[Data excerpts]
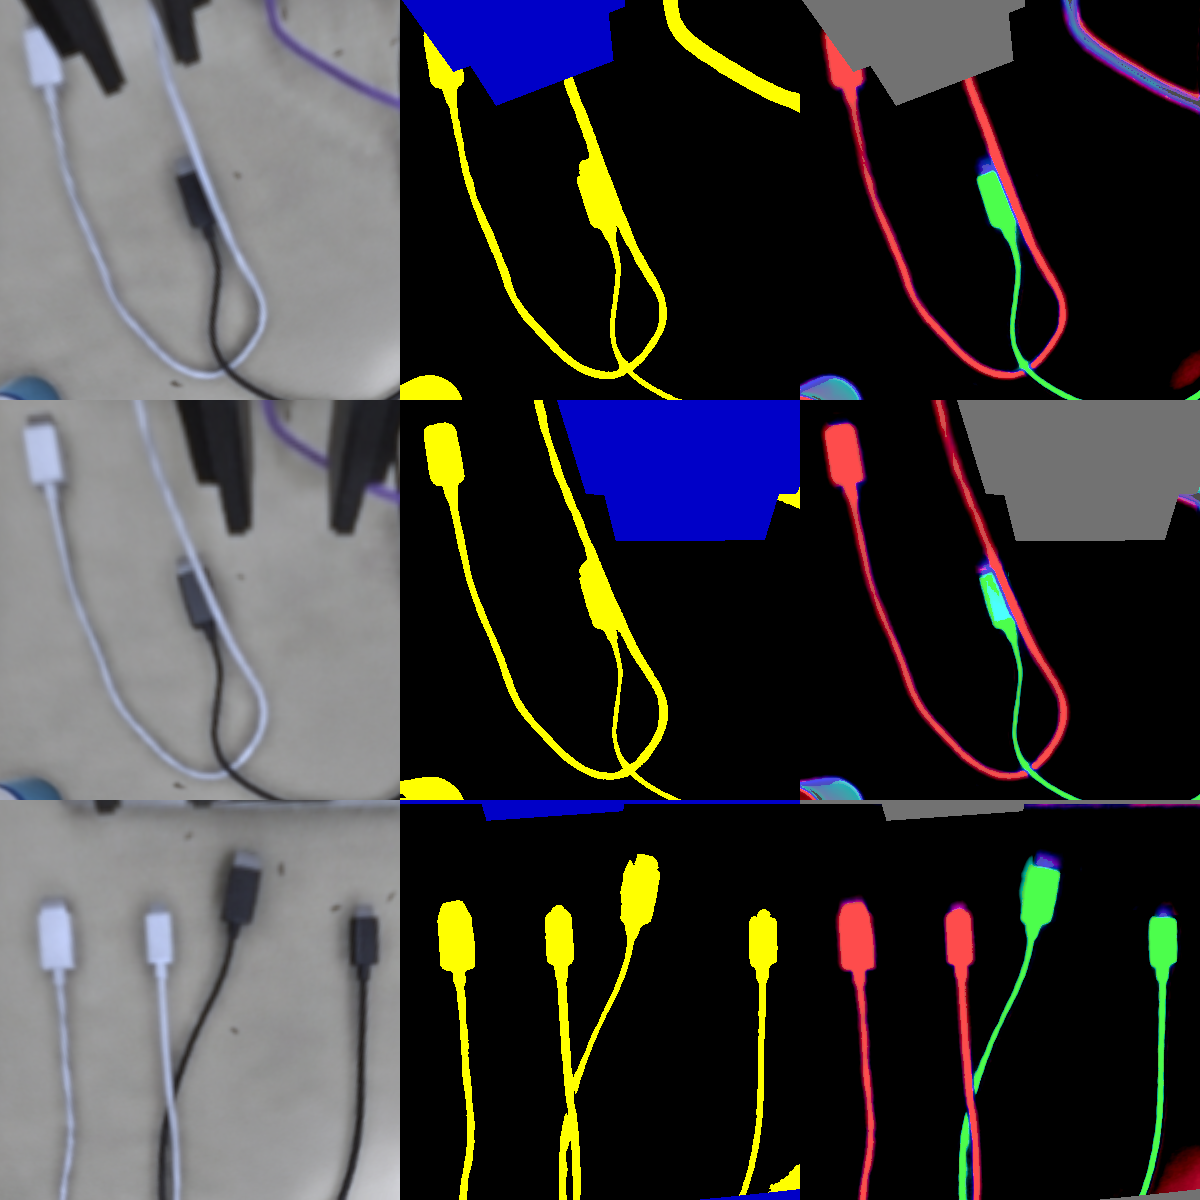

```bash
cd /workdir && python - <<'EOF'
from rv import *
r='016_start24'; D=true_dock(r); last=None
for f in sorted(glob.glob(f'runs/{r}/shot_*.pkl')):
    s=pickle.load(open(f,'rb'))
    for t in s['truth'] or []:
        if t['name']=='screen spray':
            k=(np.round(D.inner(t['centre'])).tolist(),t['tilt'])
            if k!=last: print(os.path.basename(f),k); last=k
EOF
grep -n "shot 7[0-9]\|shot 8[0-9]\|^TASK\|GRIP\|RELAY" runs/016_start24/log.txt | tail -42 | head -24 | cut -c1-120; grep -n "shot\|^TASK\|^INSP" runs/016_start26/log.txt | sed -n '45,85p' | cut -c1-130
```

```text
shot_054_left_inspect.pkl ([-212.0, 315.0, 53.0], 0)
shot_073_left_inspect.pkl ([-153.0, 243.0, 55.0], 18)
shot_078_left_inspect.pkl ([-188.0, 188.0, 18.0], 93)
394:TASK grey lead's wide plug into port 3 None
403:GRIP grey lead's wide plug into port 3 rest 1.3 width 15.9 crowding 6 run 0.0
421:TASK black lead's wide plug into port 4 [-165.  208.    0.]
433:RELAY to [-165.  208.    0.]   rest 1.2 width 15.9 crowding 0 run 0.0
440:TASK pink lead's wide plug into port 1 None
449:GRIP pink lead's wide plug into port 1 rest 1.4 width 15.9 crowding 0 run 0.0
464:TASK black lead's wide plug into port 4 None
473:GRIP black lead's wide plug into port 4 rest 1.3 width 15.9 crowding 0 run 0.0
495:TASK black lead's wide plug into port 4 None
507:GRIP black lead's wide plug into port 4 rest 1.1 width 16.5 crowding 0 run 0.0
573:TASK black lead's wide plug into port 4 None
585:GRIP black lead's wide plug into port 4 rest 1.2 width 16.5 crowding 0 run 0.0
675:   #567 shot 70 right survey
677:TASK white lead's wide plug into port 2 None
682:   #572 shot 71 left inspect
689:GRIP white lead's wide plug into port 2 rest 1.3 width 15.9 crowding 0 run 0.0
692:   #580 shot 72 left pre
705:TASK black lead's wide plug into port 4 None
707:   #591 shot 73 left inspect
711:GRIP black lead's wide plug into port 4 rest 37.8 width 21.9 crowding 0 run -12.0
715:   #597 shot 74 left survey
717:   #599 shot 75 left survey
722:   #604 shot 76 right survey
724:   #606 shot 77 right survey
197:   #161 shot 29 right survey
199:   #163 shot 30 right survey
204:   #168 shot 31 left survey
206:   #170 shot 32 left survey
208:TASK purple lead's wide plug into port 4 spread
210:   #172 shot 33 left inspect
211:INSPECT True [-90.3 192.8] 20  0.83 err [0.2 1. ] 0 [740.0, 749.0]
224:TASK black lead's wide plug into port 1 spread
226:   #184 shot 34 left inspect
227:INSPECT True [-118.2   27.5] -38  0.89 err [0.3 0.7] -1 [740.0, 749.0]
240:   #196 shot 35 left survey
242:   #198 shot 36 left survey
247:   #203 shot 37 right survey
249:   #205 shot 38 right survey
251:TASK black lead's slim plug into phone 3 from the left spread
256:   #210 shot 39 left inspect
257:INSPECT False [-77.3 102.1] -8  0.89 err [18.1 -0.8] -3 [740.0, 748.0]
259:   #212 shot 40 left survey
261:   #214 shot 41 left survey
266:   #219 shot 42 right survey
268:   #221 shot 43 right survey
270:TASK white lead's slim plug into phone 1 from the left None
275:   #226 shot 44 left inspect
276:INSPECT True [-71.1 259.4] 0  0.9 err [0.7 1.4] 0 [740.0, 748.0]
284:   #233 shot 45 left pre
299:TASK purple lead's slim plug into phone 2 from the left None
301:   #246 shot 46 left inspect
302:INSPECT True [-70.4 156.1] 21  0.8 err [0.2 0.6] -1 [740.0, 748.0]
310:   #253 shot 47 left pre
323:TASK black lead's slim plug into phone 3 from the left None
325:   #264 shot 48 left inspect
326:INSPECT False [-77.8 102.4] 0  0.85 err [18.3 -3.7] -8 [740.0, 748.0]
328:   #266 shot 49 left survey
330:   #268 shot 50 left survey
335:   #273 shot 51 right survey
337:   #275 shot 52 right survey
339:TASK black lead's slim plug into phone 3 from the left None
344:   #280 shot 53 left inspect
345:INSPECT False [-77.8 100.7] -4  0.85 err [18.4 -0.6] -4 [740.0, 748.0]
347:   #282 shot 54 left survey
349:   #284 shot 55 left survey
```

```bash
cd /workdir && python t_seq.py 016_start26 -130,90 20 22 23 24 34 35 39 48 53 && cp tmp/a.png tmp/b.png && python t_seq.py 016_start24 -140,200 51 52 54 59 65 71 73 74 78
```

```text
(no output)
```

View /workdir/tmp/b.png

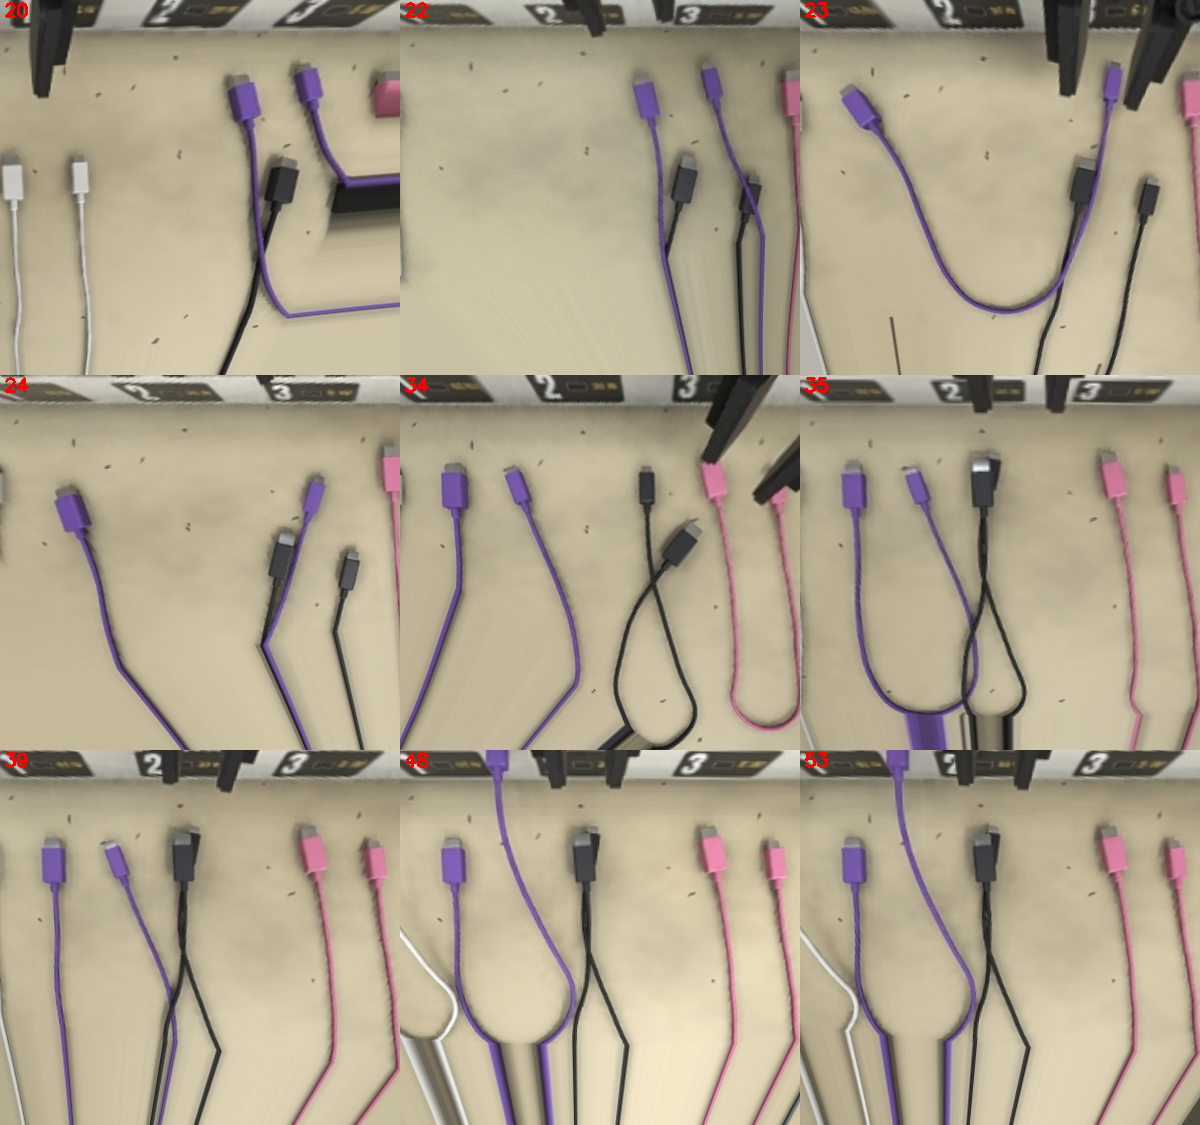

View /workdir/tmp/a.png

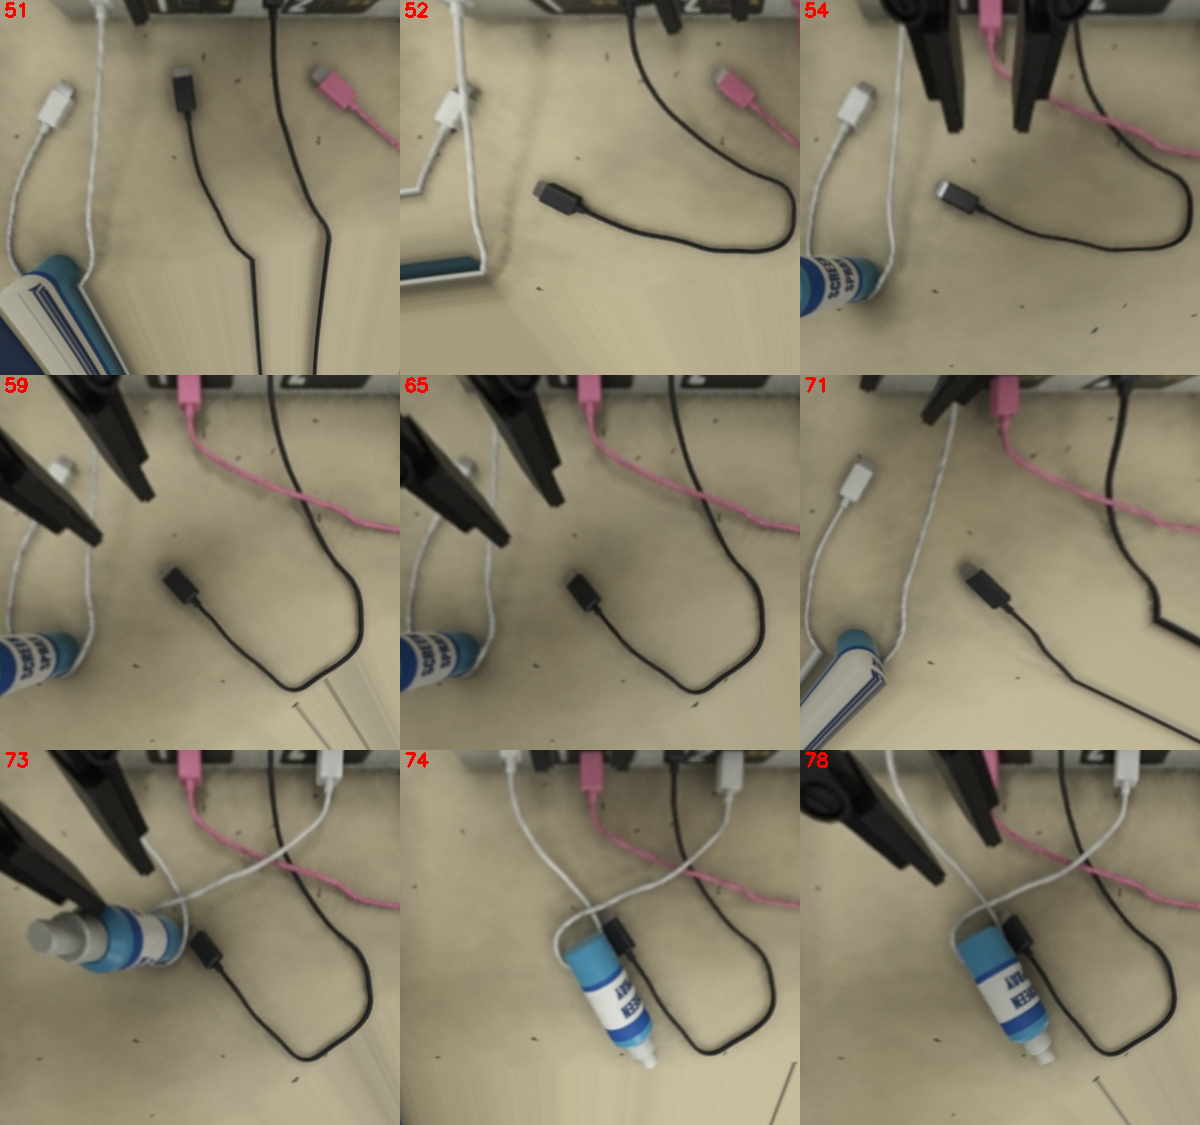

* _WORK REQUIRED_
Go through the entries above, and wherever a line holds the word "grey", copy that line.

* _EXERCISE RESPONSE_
394:TASK grey lead's wide plug into port 3 None
403:GRIP grey lead's wide plug into port 3 rest 1.3 width 15.9 crowding 6 run 0.0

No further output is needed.